I travelled to India for the first time in 1992. I really wanted to see the Indian Himalayas and got to know large parts of Himachal Pradesh. In 1993, I travelled to India again and got to the top, to Ladakh. I was hooked. I fell in love with the area and travelled there again and again. In 1997 I had my first tour leading with a women’s tour (and we ran the absolute first all-female trek – participants, guide, cook, helper, horse women, everyone was female. Only some of the luggage animals were not ;-)). In 2000 I jumped into self-employment and founded the travel agency Ladakh Travel, which I renamed Yangla Tours in 2014.

 

I am in India every year (except during Corona), often for several months, leading tour groups, exploring new areas and offers, making and maintaining contacts and always getting to know a bit more of the vast India.

 

I have always been a rather slow traveller myself, preferring to get to know areas more intensively than to touch on many things superficially. Walking in landscapes and through cities results in many more exciting encounters and surprises. I also love the encounters with the local people – no matter whether we discuss things in English or talk nonsense to each other without words. Of course, my own preferences have a strong influence on what we offer. On the other hand, I have a diploma in education, which means that I try to find a tour/form of travel that suits all travellers best. After all, all people are a bit individual.

And why is the company named Yangla Tours?

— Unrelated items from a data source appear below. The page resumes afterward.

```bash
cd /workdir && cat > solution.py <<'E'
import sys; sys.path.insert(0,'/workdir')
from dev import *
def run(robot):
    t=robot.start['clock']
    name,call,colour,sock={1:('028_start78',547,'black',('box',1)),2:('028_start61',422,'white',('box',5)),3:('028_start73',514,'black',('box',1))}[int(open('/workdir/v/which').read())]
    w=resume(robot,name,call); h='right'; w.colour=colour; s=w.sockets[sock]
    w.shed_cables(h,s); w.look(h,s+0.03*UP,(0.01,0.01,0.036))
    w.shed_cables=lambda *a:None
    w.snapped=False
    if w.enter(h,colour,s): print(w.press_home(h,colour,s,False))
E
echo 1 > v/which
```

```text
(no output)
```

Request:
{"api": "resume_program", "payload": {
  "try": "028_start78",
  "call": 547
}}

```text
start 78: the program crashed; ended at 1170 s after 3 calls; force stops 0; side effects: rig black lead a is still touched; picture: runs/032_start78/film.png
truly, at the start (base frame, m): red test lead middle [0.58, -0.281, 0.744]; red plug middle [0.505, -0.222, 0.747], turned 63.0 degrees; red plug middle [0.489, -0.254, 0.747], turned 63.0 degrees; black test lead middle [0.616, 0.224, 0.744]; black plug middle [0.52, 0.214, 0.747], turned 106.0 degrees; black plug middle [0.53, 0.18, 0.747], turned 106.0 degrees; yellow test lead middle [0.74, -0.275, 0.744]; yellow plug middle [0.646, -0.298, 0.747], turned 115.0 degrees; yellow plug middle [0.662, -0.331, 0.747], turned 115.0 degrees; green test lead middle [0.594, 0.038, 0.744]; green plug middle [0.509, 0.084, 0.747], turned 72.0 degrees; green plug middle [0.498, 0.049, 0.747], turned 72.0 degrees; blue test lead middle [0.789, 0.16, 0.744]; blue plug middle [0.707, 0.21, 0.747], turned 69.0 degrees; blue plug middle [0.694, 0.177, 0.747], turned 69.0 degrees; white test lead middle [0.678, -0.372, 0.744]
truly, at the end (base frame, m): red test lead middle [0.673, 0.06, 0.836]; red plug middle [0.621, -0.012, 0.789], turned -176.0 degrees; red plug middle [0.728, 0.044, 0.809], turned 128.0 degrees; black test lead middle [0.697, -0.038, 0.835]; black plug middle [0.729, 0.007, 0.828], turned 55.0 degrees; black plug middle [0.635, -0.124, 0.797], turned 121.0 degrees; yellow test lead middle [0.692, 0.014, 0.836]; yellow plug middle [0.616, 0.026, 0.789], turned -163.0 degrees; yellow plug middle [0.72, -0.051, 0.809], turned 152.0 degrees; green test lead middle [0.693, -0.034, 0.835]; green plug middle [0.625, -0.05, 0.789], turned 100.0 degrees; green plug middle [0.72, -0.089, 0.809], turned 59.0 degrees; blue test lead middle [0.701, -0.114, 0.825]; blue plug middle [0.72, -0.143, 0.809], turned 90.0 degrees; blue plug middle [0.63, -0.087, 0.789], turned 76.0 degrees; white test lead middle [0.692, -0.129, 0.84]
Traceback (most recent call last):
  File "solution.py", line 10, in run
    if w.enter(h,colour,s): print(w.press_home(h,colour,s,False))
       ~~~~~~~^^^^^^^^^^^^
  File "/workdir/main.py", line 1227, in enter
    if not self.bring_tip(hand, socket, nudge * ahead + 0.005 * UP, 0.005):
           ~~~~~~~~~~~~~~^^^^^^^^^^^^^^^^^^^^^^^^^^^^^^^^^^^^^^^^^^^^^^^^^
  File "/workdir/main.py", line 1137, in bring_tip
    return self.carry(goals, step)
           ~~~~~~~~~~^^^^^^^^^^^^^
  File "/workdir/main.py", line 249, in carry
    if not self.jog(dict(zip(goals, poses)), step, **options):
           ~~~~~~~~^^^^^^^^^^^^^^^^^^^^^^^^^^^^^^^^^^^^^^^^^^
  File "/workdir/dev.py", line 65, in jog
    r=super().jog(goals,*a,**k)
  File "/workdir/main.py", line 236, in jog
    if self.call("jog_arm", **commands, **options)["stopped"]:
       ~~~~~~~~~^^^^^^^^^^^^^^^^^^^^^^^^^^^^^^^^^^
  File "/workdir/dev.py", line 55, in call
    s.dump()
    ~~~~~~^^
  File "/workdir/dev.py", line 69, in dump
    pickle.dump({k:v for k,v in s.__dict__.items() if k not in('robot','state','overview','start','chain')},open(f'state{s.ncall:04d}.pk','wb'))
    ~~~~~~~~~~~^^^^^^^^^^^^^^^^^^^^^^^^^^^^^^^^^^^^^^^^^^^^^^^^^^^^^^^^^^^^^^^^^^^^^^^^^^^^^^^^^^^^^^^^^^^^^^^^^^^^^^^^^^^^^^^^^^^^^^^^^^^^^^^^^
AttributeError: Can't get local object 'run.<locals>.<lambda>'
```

I’ll tell you a nice story about that. There is a little girl in Ladakh… Click here

 

Yangla is not only a Tibetan girl’s name but also means “light”, “candle”. We think you can always use a light when travelling!

The new countries

 

Some time ago, so many travellers to Ladakh told me before the trip that they had been to Nepal already. They assumed that I would know what their experiences were. But that wasn’t the case, I had no idea what it was like to travel in Nepal. So I took the opportunity in 2010 to go there. And was actually surprised many times, travelling in Nepal is quite different. Since satisfied travellers of mine also wanted to travel to Nepal through me and I had met a trustworthy local colleague – I expanded my travel destinations.

 

During Corona, India was complicated and I remembered that the world is a big place and that other destinations have great mountains and interesting cultures. And so I travelled to Armenia and Kyrgyzstan and later Georgia. On the spot, my tourism vein came through. Thoughts kept running through my head about how I could integrate my own experiences into great tour plans for guests. I obviously have a tourism gene in me and can’t help it. And since I also met partner agencies in these areas, there are further extensions of travel destinations!